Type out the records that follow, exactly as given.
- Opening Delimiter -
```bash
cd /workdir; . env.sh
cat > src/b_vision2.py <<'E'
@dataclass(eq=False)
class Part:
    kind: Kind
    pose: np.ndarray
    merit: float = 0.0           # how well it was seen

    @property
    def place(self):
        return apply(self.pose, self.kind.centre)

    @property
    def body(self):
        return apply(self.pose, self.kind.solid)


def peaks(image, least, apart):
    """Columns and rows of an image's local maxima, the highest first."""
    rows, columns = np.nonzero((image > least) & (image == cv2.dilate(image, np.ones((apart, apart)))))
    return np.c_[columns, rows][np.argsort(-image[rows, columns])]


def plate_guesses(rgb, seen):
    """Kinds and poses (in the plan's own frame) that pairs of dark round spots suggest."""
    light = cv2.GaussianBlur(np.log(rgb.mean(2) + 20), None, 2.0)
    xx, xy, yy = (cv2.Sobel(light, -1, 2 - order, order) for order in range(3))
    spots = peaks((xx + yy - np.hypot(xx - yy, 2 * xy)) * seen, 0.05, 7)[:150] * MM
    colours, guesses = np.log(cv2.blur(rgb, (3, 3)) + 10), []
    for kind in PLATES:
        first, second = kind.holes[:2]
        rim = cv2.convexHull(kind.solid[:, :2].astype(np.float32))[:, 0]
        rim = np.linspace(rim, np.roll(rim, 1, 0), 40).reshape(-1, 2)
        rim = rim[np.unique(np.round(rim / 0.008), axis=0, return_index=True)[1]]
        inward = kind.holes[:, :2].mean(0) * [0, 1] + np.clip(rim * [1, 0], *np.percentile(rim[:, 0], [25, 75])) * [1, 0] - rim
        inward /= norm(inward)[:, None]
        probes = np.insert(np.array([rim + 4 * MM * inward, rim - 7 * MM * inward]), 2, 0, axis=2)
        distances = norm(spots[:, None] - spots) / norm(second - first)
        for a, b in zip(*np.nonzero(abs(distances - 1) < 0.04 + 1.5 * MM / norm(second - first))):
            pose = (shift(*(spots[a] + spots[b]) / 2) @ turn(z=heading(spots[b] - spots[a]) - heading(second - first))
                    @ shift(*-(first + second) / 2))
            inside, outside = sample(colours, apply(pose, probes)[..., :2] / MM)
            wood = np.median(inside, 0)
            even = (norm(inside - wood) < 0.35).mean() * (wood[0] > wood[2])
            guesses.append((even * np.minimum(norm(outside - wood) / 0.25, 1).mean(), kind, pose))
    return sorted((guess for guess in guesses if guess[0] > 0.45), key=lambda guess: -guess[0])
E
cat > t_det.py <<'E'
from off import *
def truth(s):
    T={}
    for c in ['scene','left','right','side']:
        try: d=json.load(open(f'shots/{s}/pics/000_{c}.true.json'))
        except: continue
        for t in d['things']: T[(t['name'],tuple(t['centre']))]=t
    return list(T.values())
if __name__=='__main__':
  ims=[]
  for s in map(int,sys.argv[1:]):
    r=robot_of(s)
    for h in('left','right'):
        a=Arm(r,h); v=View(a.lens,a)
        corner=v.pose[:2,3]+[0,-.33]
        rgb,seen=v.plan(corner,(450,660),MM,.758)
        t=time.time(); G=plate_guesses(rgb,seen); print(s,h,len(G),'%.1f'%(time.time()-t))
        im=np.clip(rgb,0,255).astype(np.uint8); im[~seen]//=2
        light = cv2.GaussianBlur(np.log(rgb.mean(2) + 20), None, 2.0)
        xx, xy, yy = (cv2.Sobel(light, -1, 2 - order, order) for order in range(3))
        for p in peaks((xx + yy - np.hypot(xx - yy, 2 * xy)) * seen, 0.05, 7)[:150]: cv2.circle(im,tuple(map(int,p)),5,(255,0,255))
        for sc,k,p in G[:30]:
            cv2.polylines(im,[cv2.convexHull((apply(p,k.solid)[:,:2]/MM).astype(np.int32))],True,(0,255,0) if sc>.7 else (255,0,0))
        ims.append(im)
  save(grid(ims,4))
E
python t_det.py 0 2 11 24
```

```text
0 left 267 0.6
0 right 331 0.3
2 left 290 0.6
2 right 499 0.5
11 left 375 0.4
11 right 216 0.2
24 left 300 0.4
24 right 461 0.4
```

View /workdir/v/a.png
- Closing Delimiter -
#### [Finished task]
```bash
cd /workdir; . env.sh
cat > src/b_vision2.py <<'E'
@dataclass(eq=False)
class Part:
    kind: Kind
    pose: np.ndarray
    merit: float = 0.0           # how well it was seen

    @property
    def place(self):
        return apply(self.pose, self.kind.centre)

    @property
    def body(self):
        return apply(self.pose, self.kind.solid)


def peaks(image, least, apart):
    """Columns and rows of an image's local maxima, the highest first."""
    rows, columns = np.nonzero((image > least) & (image == cv2.dilate(image, np.ones((apart, apart)))))
    return np.c_[columns, rows][np.argsort(-image[rows, columns])]


def plate_guesses(rgb, seen):
    """Kinds and poses (in the plan's own frame) that pairs of dark round spots suggest."""
    light = cv2.GaussianBlur(np.log(rgb.mean(2) + 20), None, 2.0)
    xx, xy, yy = (cv2.Sobel(light, -1, 2 - order, order) for order in range(3))
    spots = peaks((xx + yy - np.hypot(xx - yy, 2 * xy)) * seen, 0.05, 7)[:150] * MM
    colours, guesses = np.log(cv2.blur(rgb, (3, 3)) + 10), []
    for kind in PLATES:
        first, second = kind.holes[:2]
        rim = cv2.convexHull(kind.solid[:, :2].astype(np.float32))[:, 0]
        rim = np.linspace(rim, np.roll(rim, 1, 0), 40).reshape(-1, 2)
        rim = rim[np.unique(np.round(rim / 0.008), axis=0, return_index=True)[1]]
        inward = kind.holes[:, :2].mean(0) * [0, 1] + np.clip(rim * [1, 0], *np.percentile(rim[:, 0], [25, 75])) * [1, 0] - rim
        inward /= norm(inward)[:, None]
        probes = np.insert(np.array([rim + 4 * MM * inward, rim - 7 * MM * inward]), 2, 0, axis=2)
        distances = norm(spots[:, None] - spots) / norm(second - first)
        for a, b in zip(*np.nonzero(abs(distances - 1) < 0.04 + 1.5 * MM / norm(second - first))):
            pose = (shift(*(spots[a] + spots[b]) / 2) @ turn(z=heading(spots[b] - spots[a]) - heading(second - first))
                    @ shift(*-(first + second) / 2))
            inside, outside = sample(colours, apply(pose, probes)[..., :2] / MM)
            wood = np.median(inside, 0)
            even = (norm(inside - wood) < 0.35).mean() * (wood[0] > wood[2])
            guesses.append((even * np.minimum(norm(outside - wood) / 0.25, 1).mean(), kind, pose))
    return sorted((guess for guess in guesses if guess[0] > 0.45), key=lambda guess: -guess[0])
E
cat > t_det.py <<'E'
from off import *
def truth(s):
    T={}
    for c in ['scene','left','right','side']:
        try: d=json.load(open(f'shots/{s}/pics/000_{c}.true.json'))
        except: continue
        for t in d['things']: T[(t['name'],tuple(t['centre']))]=t
    return list(T.values())
if __name__=='__main__':
  ims=[]
  for s in map(int,sys.argv[1:]):
    r=robot_of(s)
    for h in('left','right'):
        a=Arm(r,h); v=View(a.lens,a)
        corner=v.pose[:2,3]+[0,-.33]
        rgb,seen=v.plan(corner,(450,660),MM,.758)
        t=time.time(); G=plate_guesses(rgb,seen); print(s,h,len(G),'%.1f'%(time.time()-t))
        im=np.clip(rgb,0,255).astype(np.uint8); im[~seen]//=2
        light = cv2.GaussianBlur(np.log(rgb.mean(2) + 20), None, 2.0)
        xx, xy, yy = (cv2.Sobel(light, -1, 2 - order, order) for order in range(3))
        for p in peaks((xx + yy - np.hypot(xx - yy, 2 * xy)) * seen, 0.05, 7)[:150]: cv2.circle(im,tuple(map(int,p)),5,(255,0,255))
        for sc,k,p in G[:30]:
            cv2.polylines(im,[cv2.convexHull((apply(p,k.solid)[:,:2]/MM).astype(np.int32))],True,(0,255,0) if sc>.7 else (255,0,0))
        ims.append(im)
  save(grid(ims,4))
E
python t_det.py 0 2 11 24
```

```text
0 left 267 0.6
0 right 331 0.3
2 left 290 0.6
2 right 499 0.5
11 left 375 0.4
11 right 216 0.2
24 left 300 0.4
24 right 461 0.4
```

View /workdir/v/a.png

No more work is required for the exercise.